Дни, проведенные Анахаймом на «Дайконе», по остроте ощущений не уступали самым изысканным и излюбленным из обычных его развлечений, если не превосходили их. В закрытом отсеке корабля, в котором находились больше тысячи тимминсов, почти не работала вентиляция, а места общего пользования быстро вышли из строя. Люди вповалку спали на матрацах, брошенных прямо на пол.
Отрезанные от мира из соображений профилактики, тимминсы умудрялись в течение всего долгого полета, а потом и карантина, доставать спиртное и, чувствуя себя в этих нечеловеческих условиях как дома, с восторгом предавались пьянству.

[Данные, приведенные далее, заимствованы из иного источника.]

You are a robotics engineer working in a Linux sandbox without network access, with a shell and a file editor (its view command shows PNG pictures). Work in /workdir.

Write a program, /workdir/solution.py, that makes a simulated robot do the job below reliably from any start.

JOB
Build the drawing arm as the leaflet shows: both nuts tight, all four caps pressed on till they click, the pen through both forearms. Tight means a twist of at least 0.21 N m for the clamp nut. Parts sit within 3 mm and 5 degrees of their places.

Цвик, тимминс, к которому Анахайм по-прежнему оставался прикованным, был бесспорным лидером в этом виде спорта. Он таскался от одной компании к другой и, отличаясь буйным нравом и чрезмерной обидчивостью, везде затевал драки. Поэтому его напарник по наручникам волей-неволей был вынужден принимать участие в потасовках — уже на второй день окосевшим от пьянства тимминсам оба они казались сиамскими близнецами, Анахайма везде называли Цвиком, и ему доставалось на равных с соседом. Кроме того, он традиционно выполнял роль транспортного средства, когда, взгромоздив на спину свою вторую, бесчувственную, половину, пробирался ночью к их законному матрацу, — чувство собственности у тимминсов было развито на удивление сильно, и упаси бог было кому-нибудь пристроиться на чужом месте.